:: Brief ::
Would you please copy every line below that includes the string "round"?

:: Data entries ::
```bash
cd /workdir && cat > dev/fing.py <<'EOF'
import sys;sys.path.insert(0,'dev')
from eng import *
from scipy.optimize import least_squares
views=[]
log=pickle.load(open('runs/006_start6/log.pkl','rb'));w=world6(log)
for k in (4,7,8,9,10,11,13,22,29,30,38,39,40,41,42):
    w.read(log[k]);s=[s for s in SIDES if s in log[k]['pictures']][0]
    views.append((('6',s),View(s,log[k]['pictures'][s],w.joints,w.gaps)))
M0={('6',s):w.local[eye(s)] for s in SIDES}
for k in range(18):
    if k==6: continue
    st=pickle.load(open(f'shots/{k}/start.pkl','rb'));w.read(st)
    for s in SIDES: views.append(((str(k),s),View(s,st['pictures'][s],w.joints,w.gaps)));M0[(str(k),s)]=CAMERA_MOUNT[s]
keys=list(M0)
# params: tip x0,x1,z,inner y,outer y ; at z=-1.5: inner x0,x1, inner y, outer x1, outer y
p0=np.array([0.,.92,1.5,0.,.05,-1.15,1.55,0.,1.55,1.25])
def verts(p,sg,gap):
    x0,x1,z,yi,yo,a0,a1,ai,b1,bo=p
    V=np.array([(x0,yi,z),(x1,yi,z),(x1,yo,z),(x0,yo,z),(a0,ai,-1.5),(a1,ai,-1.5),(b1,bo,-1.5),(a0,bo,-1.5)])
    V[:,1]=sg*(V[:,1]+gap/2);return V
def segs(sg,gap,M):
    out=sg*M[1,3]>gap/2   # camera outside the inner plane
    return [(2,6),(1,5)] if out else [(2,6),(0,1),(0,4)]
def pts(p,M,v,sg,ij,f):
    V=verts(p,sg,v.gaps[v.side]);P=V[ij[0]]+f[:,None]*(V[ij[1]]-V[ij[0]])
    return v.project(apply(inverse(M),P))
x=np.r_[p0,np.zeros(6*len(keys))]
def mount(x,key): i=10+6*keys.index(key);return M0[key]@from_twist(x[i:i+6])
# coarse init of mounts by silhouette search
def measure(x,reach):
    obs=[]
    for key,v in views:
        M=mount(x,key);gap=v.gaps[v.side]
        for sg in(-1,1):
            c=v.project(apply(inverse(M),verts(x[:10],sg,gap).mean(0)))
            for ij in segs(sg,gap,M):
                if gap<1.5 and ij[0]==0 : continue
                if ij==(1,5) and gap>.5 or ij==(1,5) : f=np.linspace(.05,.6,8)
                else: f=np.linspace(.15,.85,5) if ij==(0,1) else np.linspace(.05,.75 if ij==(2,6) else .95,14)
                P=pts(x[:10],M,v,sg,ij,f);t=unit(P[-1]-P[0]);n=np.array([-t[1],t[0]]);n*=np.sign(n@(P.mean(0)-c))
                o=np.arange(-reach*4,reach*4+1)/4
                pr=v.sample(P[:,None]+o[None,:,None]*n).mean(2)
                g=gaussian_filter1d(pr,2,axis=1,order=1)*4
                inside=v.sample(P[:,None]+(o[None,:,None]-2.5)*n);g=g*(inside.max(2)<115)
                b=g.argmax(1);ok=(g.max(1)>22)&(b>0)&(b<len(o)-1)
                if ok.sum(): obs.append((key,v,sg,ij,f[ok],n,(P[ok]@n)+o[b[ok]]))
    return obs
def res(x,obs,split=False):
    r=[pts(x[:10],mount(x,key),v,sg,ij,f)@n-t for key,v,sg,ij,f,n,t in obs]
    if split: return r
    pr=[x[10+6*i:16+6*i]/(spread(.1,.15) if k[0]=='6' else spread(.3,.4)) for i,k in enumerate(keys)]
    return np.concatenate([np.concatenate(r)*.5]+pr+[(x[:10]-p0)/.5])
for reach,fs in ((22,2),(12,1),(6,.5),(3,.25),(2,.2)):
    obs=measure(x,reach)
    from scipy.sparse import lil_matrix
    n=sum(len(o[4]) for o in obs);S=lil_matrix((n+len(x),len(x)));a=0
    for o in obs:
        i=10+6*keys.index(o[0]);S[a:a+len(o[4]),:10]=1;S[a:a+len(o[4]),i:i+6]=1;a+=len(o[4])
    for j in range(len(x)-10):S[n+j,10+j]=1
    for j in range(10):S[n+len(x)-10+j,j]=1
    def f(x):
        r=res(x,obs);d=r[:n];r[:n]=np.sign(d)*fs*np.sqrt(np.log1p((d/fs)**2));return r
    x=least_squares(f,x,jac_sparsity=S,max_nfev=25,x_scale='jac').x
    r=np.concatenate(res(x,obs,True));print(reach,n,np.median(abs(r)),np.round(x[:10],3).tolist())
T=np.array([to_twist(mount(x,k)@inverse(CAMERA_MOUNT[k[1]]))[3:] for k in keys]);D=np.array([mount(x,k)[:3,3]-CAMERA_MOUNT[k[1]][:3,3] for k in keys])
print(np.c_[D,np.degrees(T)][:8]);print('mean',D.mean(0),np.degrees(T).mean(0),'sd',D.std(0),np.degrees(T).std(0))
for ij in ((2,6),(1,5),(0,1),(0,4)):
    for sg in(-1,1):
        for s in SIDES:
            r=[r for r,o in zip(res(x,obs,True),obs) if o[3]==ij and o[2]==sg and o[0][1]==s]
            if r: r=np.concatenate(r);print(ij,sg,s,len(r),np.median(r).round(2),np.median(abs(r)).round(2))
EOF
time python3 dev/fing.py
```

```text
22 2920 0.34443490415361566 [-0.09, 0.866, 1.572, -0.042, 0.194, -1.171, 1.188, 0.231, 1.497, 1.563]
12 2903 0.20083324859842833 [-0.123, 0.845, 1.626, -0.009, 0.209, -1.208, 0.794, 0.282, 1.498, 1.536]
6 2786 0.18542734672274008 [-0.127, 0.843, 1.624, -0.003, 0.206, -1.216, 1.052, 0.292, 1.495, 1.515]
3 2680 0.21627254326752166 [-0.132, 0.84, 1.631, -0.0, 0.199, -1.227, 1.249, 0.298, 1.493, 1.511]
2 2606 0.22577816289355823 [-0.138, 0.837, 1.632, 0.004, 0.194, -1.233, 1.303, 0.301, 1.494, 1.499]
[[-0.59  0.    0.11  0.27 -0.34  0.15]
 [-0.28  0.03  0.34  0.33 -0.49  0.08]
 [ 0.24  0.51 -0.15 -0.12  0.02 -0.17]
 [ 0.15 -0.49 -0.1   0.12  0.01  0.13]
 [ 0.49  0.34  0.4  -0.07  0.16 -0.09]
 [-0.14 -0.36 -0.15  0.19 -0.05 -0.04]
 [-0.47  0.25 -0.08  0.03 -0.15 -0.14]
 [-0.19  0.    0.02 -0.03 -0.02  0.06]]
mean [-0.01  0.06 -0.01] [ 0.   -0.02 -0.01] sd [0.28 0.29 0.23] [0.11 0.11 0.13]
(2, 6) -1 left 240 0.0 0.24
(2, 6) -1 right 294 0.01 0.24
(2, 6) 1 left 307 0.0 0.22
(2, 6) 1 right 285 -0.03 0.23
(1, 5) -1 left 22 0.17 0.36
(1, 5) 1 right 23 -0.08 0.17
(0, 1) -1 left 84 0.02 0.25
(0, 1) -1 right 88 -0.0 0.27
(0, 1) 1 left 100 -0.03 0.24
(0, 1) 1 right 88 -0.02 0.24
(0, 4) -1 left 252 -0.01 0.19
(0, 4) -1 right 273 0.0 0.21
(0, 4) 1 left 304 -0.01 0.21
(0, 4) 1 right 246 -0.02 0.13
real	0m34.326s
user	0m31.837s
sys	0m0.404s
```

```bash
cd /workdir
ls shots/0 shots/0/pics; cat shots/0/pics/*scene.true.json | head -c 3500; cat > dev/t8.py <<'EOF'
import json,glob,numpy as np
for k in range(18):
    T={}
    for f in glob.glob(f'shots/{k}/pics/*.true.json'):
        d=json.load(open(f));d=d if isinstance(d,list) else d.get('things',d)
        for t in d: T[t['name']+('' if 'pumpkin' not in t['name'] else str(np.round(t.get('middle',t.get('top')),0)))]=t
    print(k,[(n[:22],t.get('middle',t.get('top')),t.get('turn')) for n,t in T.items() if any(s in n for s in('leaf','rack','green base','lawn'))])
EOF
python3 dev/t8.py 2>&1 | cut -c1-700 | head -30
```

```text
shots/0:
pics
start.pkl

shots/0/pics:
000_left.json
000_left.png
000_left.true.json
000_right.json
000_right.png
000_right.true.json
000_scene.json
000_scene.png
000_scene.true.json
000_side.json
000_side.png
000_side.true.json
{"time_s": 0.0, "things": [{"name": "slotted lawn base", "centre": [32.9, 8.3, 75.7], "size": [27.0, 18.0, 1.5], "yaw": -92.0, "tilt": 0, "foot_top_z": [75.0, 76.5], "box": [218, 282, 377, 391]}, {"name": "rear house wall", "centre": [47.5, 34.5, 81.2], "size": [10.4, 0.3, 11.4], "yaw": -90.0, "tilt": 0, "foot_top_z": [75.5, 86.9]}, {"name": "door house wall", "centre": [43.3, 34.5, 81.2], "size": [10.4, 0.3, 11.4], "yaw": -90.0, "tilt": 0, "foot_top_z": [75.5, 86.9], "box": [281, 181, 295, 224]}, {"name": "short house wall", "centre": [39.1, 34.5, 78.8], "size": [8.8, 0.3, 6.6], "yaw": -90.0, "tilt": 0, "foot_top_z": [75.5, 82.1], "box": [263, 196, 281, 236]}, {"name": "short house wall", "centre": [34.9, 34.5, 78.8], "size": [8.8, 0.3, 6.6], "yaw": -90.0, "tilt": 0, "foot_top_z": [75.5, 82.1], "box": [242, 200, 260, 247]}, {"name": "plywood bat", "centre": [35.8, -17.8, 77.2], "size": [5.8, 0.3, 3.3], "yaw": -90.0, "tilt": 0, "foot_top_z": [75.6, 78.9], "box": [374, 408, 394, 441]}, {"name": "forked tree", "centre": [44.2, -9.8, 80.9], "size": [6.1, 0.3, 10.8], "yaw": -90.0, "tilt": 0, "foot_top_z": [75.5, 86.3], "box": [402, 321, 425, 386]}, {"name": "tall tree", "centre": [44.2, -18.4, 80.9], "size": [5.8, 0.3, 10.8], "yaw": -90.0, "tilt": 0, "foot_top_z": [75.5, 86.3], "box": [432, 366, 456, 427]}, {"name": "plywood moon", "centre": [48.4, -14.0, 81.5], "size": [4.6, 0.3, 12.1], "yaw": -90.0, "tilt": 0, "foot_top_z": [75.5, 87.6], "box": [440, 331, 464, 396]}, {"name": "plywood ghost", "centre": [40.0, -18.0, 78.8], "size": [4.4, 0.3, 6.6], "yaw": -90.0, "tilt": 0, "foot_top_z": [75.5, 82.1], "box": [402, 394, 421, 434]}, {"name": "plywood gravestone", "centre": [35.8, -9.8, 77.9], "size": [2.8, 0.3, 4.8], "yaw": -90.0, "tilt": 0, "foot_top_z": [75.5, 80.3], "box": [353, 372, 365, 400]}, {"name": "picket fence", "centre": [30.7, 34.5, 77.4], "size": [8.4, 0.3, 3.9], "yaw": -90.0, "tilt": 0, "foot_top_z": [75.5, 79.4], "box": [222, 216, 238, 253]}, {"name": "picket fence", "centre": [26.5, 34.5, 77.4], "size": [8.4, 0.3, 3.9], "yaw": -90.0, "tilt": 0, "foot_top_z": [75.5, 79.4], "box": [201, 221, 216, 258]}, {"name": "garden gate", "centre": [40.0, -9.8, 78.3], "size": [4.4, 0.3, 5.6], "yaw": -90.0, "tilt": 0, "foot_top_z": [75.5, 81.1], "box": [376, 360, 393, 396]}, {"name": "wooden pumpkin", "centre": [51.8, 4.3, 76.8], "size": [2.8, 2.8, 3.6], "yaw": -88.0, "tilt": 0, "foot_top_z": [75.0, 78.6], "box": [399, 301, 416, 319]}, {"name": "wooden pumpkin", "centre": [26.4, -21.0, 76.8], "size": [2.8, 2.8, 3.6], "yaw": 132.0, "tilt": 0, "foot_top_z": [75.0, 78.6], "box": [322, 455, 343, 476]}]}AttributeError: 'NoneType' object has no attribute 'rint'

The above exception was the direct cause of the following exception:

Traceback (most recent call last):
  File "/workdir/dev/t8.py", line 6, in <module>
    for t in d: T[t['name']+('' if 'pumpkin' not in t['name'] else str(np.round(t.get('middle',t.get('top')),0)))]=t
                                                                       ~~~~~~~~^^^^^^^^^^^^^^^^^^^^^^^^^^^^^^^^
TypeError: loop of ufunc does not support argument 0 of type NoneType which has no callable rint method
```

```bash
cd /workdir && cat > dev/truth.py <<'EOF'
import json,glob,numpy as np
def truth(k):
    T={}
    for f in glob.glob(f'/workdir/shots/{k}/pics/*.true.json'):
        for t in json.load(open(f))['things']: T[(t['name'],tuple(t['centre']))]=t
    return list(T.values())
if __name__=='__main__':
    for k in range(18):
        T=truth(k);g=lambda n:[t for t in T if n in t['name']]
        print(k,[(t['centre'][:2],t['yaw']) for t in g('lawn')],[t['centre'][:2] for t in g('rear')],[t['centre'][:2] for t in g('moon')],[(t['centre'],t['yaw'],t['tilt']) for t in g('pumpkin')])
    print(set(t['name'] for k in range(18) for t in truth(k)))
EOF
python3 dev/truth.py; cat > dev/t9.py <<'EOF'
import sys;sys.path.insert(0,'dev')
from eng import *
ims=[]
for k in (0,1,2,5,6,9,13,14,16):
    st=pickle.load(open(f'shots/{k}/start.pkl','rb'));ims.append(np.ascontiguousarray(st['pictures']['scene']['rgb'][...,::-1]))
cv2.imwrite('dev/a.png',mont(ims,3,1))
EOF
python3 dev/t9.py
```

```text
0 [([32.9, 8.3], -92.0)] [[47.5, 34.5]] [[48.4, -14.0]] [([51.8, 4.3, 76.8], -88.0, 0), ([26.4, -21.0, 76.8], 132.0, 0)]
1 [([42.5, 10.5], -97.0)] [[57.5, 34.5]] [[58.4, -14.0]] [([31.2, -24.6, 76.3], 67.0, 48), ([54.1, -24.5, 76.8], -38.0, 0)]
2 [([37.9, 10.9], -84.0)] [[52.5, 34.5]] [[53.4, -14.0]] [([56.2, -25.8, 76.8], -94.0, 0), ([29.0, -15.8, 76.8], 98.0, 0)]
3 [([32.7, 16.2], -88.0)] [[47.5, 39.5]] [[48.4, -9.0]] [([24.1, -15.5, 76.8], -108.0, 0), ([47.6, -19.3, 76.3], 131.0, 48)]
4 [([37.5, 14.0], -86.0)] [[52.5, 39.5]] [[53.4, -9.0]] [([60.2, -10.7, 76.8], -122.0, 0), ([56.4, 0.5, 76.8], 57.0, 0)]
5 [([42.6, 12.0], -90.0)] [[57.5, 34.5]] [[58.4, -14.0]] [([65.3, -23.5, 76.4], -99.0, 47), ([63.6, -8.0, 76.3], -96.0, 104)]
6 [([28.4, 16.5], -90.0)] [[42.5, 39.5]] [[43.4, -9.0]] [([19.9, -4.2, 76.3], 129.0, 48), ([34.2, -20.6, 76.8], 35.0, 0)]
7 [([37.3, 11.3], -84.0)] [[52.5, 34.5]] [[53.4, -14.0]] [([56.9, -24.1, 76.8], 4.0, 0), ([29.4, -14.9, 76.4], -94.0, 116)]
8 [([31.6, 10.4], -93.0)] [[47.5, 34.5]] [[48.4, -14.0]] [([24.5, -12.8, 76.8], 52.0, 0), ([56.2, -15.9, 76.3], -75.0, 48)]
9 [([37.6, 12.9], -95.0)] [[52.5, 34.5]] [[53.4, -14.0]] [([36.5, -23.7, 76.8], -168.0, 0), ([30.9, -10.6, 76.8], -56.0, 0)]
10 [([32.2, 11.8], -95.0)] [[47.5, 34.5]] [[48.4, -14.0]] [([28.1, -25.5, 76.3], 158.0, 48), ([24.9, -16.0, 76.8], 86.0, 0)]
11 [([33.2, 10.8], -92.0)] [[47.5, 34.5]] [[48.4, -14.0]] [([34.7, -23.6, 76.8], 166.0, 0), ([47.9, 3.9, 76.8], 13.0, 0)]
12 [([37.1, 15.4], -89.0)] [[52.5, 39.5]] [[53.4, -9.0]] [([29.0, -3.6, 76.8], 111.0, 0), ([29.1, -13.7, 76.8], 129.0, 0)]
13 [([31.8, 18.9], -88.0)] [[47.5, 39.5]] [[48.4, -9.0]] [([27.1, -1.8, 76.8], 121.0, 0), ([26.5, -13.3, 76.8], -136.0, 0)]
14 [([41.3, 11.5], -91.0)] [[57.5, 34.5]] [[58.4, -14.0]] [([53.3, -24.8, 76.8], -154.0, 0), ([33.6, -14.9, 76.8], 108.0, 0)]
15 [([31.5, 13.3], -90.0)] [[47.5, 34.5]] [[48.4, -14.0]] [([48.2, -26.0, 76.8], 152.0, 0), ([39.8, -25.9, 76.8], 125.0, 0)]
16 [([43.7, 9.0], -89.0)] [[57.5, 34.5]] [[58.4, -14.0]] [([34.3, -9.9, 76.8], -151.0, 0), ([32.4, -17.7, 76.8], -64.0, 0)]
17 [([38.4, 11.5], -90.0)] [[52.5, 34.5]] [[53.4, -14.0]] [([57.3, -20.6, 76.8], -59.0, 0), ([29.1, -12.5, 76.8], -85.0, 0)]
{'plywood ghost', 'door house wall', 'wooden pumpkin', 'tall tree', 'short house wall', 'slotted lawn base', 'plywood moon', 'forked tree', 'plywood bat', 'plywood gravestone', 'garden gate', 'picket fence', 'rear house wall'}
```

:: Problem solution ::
    r=np.concatenate(res(x,obs,True));print(reach,n,np.median(abs(r)),np.round(x[:10],3).tolist())
            if r: r=np.concatenate(r);print(ij,sg,s,len(r),np.median(r).round(2),np.median(abs(r)).round(2))
        for t in d: T[t['name']+('' if 'pumpkin' not in t['name'] else str(np.round(t.get('middle',t.get('top')),0)))]=t
    for t in d: T[t['name']+('' if 'pumpkin' not in t['name'] else str(np.round(t.get('middle',t.get('top')),0)))]=t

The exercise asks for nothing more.